In my despair I remain silent — in my grief I remain broken

Comfort has eluded me — freedom taken wing

I imagine a life in retrospect — a life splayed with love

a life full of joy — a life full of purpose

A throe awakens me — my gullible mind has run its reel

My life only a credulous illusion — a fantasy a dream

A cesspool of opprobrium and rejection and failure

At this late stage of the game, my physical freedom seems farther than ever. As painful as it feels, I have to accept the fact that I’m just another number lost in the belly of the beast, an unredeemable monster in the eyes of my captors, too dangerous to set free. An invisible man, an unknown hero, who refused to give up names of others in the illegal cannabis trade; who bit the bullet for a product the United States celebrates today.

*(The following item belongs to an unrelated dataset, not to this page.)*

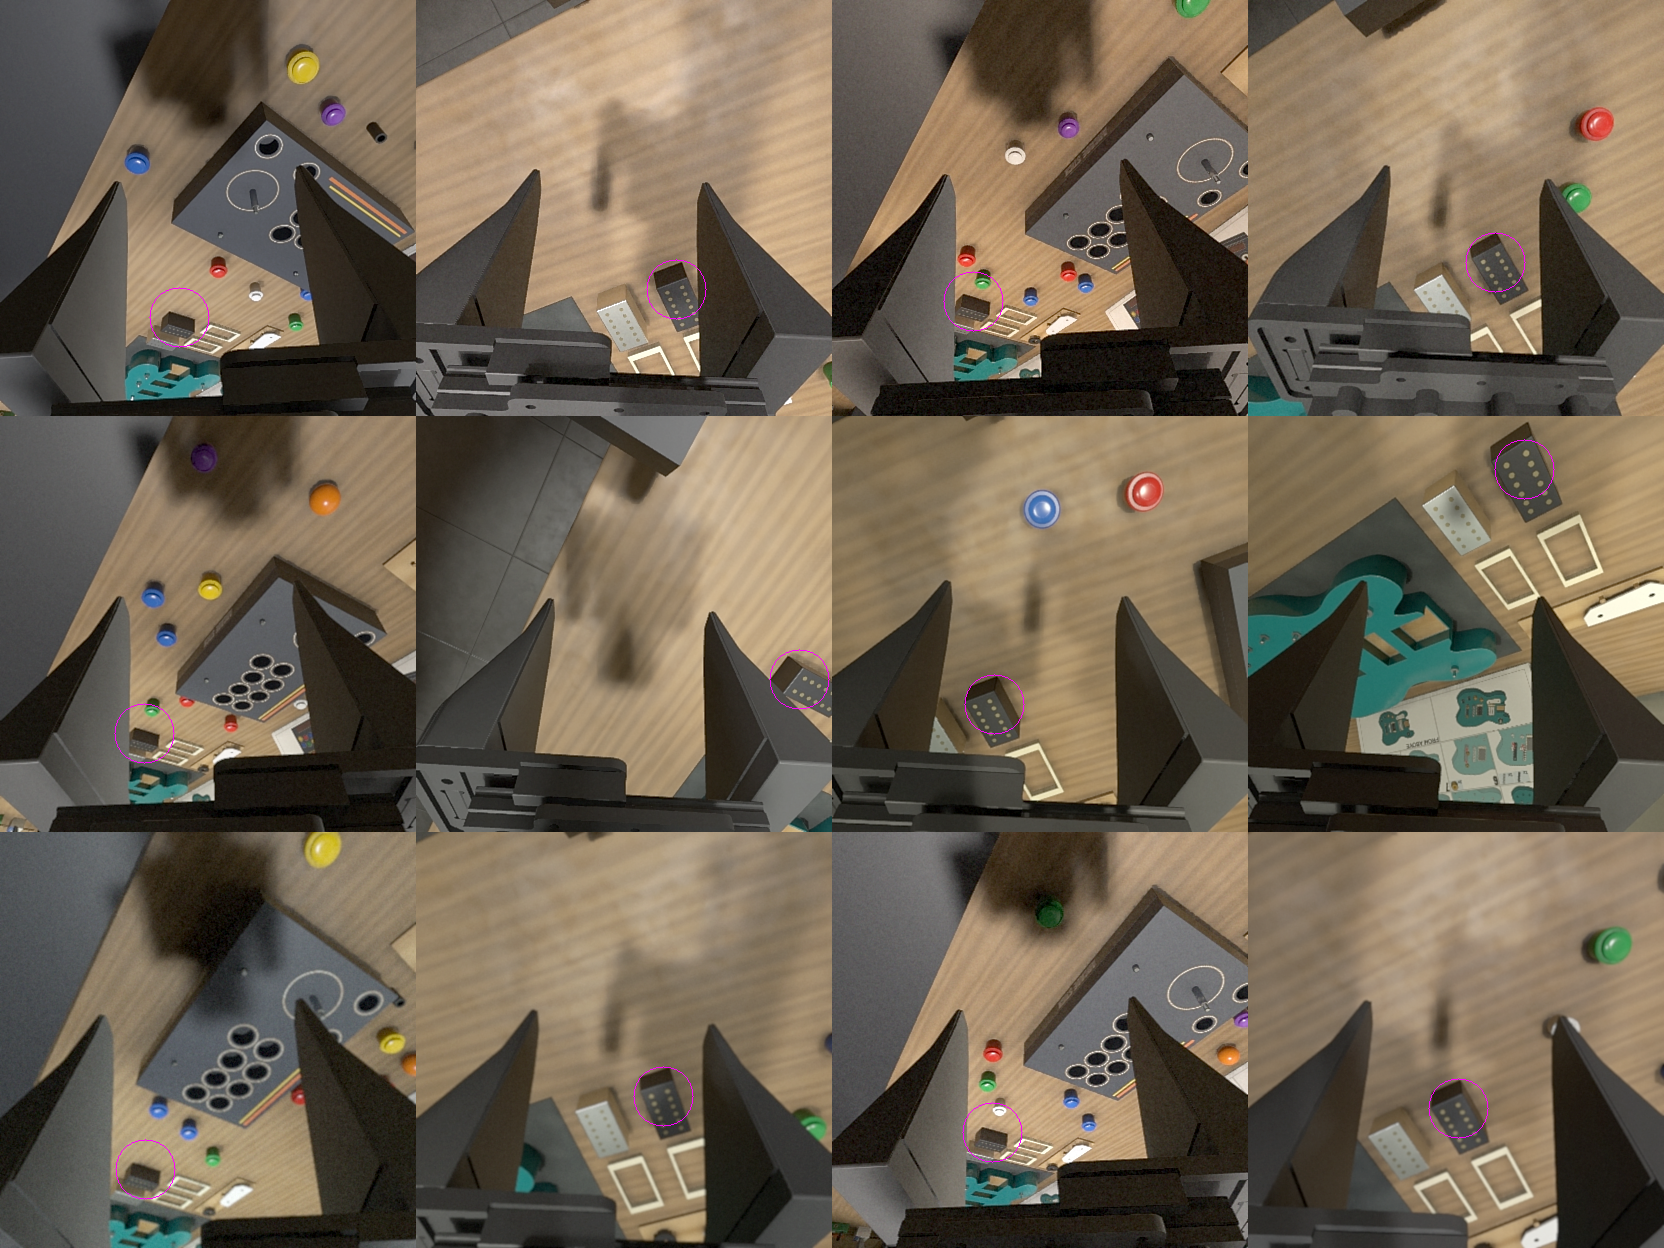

And even if there’s a faint ember of hope left out in the distance, for Families Against Mandatory Minimums, NORML [National Organization for the Reform of Marijuana Laws], cannabis activists, prison reform organizations, and others to collectively find new, innovative ways to demand the release of those harmed by the “war on drugs” — and not through letters of request to the White House and Congress where they’ll meet the same fate of shredded disappointment in a bureaucratic maze as happened to my poor Mom and family back in 2016, near the conclusion of the Obama administration, when they mailed 1000 personal letters to 150 state representatives and 100 senators pleading their support for my clemency petition, only to receive three letters in reply, saying, “We can’t help. Find other ways.” — such hope would just get crushed under the premise that it has often been said, “the wheels of justice grind slowly” … but in this situation they seem to have turned glacial, frozen, unable to turn.